The official website of the Centre Pompidou describes Cai Guo-qiang’s daytime fireworks show

For Cai—born in Quanzhou, China, in 1957—The Last Carnival continues a lifelong exploration of transience, destruction, and creation. Known for his use of gunpowder as both medium and metaphor, the artist has spent decades redefining how art can occupy time and space. His previous honors include the Golden Lion at the Venice Biennale and major retrospectives at the Guggenheim and the Prado.

Yet, in Paris, this latest work felt particularly intimate—a collaboration not only with technology, but with history itself.
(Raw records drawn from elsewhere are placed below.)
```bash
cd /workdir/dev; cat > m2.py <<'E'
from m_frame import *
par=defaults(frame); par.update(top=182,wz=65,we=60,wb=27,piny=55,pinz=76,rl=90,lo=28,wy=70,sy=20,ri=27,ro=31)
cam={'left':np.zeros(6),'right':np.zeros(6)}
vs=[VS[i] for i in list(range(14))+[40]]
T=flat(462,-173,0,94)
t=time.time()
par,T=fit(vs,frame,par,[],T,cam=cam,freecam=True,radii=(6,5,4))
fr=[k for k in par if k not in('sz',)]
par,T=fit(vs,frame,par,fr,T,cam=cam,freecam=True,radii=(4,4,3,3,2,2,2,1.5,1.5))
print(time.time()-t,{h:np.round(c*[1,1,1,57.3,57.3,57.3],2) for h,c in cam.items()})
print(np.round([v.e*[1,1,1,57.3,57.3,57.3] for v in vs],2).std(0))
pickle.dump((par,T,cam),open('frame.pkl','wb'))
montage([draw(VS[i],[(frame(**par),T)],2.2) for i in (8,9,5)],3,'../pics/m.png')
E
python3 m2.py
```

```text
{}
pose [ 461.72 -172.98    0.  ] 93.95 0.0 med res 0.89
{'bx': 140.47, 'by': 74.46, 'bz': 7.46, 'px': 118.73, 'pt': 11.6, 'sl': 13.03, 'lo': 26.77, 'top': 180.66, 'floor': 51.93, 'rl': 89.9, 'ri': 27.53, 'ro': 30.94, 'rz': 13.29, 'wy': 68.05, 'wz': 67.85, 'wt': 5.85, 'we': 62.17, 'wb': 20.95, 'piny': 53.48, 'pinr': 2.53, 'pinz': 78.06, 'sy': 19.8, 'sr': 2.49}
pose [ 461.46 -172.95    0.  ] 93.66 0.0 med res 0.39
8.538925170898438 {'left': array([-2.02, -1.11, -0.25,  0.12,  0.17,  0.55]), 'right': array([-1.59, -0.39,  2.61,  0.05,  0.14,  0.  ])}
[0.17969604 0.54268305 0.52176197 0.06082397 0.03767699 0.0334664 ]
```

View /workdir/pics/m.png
The building that once embodied France’s radical artistic energy became, for twenty minutes, a vessel of transformation.

As the final plume of smoke dissolved into the evening air, applause rippled through the crowd. The Pompidou’s colorful pipes gleamed faintly in the settling haze—a reminder that even as walls close for restoration, art continues to expand outward, burning brightly in the sky.

“The Last Carnival” was a farewell written in fire, one spectator said, “and a promise that the story of Pompidou—like Cai’s fireworks—will never truly fade.”